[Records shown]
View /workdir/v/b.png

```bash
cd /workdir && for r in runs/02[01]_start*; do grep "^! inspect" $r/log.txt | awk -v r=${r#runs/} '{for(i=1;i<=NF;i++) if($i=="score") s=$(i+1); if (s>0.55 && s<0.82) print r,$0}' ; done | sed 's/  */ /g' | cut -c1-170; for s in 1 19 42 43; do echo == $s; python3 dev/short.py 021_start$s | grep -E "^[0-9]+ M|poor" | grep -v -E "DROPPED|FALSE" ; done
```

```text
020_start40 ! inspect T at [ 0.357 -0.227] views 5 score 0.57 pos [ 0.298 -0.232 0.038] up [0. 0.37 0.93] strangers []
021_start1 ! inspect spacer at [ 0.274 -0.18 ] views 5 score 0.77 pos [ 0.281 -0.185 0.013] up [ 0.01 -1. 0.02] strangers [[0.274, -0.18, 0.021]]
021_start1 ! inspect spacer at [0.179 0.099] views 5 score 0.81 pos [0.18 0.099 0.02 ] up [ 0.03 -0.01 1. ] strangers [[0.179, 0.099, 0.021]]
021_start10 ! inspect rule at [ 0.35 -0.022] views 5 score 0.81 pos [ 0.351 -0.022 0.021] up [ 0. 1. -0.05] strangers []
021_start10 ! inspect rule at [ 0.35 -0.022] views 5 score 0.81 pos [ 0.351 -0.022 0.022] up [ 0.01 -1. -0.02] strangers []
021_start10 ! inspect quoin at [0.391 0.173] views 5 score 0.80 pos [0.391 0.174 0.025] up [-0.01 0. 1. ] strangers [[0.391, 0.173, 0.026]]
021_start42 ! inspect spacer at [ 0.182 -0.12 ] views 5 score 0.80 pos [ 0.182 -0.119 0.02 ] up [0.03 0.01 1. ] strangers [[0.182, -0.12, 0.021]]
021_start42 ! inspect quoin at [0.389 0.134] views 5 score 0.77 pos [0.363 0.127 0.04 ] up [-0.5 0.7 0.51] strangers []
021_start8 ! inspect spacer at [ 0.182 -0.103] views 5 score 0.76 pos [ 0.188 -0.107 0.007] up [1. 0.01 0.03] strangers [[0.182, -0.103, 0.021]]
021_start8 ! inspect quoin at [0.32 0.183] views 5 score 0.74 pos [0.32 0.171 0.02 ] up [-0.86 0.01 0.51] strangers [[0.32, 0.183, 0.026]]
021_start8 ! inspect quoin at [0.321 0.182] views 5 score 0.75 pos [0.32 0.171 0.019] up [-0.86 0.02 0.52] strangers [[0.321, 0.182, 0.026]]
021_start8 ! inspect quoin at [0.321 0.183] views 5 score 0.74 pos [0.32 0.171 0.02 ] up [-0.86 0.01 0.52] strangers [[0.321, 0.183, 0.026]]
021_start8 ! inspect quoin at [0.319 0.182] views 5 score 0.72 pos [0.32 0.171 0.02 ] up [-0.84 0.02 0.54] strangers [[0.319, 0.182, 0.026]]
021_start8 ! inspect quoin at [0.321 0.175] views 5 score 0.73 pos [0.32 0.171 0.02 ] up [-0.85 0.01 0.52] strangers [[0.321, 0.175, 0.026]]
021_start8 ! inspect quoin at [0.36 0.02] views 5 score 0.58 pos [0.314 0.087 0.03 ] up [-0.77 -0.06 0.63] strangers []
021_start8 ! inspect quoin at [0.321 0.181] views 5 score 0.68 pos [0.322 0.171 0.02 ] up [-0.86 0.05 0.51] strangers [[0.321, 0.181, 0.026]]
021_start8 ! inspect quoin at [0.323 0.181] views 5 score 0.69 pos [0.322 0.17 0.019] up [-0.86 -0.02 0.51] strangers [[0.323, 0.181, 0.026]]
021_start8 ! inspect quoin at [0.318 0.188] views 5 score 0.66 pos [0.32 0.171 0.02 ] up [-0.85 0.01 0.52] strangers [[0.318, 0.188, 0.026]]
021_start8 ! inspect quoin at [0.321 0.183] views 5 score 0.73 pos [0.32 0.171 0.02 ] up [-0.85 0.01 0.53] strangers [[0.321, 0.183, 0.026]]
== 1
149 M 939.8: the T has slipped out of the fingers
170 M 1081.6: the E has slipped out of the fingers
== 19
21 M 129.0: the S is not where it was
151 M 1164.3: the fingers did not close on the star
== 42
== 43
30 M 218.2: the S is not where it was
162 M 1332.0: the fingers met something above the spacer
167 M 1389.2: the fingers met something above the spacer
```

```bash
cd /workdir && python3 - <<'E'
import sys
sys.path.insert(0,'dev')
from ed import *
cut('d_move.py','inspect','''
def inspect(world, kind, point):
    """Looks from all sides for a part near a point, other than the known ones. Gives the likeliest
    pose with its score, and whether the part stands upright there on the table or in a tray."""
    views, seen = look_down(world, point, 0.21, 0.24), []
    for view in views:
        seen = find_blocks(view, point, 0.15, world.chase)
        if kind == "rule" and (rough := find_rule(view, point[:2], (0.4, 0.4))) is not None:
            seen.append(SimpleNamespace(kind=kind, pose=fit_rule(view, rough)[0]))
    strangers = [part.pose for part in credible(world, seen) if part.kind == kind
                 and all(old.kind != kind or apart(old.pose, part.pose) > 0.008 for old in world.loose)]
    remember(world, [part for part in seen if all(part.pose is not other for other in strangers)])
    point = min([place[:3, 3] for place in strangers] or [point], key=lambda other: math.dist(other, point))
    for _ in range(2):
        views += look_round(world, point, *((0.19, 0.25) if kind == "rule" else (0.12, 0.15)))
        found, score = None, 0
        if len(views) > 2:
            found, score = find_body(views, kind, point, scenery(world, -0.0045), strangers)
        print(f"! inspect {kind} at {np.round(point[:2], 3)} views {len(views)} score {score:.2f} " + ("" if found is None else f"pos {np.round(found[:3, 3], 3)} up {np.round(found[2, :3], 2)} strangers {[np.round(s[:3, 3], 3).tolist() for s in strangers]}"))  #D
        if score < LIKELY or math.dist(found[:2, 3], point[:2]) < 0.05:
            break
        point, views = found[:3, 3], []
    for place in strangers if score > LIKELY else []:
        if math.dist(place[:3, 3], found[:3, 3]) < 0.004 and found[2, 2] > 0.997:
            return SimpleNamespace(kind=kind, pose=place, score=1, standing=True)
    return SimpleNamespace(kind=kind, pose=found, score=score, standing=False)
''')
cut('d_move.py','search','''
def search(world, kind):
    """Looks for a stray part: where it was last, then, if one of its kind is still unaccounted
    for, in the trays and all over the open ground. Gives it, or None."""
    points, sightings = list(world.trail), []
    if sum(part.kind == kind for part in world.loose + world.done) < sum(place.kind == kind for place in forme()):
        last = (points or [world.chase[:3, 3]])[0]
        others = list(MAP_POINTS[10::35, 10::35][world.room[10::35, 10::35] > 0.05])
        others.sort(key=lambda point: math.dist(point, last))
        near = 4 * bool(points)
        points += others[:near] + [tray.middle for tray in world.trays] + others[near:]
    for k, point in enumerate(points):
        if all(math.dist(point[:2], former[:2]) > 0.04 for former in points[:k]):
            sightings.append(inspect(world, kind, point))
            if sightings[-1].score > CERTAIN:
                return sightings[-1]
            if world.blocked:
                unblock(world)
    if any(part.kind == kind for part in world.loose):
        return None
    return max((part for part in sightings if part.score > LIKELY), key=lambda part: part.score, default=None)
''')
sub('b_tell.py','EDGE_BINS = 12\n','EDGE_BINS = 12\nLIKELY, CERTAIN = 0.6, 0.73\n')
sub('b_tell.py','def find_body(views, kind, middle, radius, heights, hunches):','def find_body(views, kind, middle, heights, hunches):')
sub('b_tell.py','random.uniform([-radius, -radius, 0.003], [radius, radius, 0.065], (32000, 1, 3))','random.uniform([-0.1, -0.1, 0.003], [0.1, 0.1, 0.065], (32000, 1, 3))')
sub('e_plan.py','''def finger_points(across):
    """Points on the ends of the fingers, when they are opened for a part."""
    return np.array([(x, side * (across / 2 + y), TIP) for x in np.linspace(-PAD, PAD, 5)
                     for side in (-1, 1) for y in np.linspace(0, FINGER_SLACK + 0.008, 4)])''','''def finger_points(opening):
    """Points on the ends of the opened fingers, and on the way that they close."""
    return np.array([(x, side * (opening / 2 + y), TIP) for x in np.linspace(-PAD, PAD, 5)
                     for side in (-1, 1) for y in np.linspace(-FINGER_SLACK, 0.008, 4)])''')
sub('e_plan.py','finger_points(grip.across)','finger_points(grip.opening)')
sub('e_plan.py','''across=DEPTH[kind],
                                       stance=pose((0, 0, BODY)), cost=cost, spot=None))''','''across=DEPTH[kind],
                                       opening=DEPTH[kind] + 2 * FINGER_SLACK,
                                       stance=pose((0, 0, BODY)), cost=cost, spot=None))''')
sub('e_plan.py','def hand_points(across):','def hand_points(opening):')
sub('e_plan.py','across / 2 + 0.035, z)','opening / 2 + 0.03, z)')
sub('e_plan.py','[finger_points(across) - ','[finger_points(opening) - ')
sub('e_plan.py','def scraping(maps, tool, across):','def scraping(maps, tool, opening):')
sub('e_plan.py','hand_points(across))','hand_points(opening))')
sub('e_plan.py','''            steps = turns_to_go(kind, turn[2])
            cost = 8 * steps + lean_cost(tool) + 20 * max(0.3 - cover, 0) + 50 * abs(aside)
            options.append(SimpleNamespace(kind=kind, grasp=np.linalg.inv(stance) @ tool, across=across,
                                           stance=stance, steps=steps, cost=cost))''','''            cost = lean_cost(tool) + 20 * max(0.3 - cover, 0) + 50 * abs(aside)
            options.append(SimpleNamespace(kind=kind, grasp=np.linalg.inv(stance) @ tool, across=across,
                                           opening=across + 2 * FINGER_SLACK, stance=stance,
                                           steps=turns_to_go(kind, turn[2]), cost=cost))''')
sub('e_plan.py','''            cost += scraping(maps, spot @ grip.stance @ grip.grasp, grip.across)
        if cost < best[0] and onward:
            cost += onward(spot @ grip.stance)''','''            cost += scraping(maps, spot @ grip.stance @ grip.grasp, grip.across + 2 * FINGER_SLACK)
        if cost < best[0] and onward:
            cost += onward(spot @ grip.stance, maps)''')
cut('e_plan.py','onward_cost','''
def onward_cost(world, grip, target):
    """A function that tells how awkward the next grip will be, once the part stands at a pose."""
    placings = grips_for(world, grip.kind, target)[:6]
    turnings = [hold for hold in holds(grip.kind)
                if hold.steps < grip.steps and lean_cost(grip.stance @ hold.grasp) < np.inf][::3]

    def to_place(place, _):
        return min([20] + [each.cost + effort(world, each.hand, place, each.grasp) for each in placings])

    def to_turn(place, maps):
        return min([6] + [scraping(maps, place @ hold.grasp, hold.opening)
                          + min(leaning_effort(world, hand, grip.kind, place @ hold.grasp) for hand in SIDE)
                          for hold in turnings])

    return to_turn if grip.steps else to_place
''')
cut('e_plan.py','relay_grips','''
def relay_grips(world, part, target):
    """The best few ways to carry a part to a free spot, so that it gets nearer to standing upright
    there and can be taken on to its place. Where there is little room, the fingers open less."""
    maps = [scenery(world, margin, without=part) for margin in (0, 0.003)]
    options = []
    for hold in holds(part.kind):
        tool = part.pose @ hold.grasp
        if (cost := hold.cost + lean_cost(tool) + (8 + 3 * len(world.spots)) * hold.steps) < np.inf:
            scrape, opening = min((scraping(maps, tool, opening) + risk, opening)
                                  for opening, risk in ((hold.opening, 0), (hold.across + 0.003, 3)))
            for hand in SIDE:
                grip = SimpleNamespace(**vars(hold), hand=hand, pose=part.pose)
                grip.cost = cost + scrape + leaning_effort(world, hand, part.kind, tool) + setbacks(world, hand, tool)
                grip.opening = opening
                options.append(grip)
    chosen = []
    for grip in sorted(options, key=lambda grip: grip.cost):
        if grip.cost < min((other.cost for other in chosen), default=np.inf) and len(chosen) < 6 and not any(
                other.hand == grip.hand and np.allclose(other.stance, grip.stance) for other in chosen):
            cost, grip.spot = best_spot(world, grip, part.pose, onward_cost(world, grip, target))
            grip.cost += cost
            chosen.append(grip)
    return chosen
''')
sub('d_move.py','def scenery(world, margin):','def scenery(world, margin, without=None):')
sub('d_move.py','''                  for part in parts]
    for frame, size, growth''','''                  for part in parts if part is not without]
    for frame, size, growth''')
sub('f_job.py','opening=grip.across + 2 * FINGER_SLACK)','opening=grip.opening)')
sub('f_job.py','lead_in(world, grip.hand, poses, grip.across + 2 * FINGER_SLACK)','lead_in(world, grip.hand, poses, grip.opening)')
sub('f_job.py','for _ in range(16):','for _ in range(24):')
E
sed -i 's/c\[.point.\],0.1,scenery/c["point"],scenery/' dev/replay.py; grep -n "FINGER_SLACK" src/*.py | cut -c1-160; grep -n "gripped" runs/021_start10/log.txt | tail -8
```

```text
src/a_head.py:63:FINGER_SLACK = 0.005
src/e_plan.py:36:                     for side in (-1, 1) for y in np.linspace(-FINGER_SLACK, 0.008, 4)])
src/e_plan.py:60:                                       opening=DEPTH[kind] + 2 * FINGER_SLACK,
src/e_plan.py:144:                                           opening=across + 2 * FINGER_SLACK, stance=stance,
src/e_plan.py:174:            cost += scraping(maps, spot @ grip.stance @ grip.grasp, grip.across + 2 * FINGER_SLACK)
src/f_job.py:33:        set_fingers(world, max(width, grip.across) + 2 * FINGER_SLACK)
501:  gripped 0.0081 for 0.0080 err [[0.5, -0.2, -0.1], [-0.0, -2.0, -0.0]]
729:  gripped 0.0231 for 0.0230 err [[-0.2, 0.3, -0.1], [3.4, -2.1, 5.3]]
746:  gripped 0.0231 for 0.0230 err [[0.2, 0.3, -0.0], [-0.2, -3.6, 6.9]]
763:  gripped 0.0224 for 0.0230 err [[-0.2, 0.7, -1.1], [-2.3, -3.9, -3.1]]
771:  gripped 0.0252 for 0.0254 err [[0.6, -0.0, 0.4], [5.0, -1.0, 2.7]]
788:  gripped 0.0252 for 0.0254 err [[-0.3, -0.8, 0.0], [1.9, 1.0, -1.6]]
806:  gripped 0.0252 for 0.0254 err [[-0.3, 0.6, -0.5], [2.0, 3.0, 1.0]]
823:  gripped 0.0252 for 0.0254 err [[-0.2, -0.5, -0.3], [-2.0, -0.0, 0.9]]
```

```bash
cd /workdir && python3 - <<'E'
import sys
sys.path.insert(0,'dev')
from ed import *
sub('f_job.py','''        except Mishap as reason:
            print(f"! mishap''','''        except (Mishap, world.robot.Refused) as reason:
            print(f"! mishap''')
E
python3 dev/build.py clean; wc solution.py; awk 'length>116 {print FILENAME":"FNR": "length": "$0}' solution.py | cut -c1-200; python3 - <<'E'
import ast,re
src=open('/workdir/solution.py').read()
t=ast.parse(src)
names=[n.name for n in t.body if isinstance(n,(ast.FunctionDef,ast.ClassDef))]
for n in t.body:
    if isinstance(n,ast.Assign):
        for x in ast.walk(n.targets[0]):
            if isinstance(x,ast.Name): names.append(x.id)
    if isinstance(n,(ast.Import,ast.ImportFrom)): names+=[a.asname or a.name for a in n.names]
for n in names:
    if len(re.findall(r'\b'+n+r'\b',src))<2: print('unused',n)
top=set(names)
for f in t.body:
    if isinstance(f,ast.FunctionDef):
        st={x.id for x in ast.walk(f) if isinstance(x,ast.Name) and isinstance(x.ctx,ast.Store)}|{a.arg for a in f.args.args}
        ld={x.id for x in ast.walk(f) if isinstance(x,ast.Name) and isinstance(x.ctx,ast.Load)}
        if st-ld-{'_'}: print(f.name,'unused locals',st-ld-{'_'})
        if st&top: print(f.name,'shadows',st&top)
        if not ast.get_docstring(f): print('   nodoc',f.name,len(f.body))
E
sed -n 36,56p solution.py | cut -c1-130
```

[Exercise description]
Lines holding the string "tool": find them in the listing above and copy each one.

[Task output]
sub('e_plan.py','def scraping(maps, tool, across):','def scraping(maps, tool, opening):')
            cost = 8 * steps + lean_cost(tool) + 20 * max(0.3 - cover, 0) + 50 * abs(aside)
            options.append(SimpleNamespace(kind=kind, grasp=np.linalg.inv(stance) @ tool, across=across,
                                           stance=stance, steps=steps, cost=cost))''','''            cost = lean_cost(tool) + 20 * max(0.3 - cover, 0) + 50 * abs(aside)
            options.append(SimpleNamespace(kind=kind, grasp=np.linalg.inv(stance) @ tool, across=across,
        tool = part.pose @ hold.grasp
        if (cost := hold.cost + lean_cost(tool) + (8 + 3 * len(world.spots)) * hold.steps) < np.inf:
            scrape, opening = min((scraping(maps, tool, opening) + risk, opening)
                grip.cost = cost + scrape + leaning_effort(world, hand, part.kind, tool) + setbacks(world, hand, tool)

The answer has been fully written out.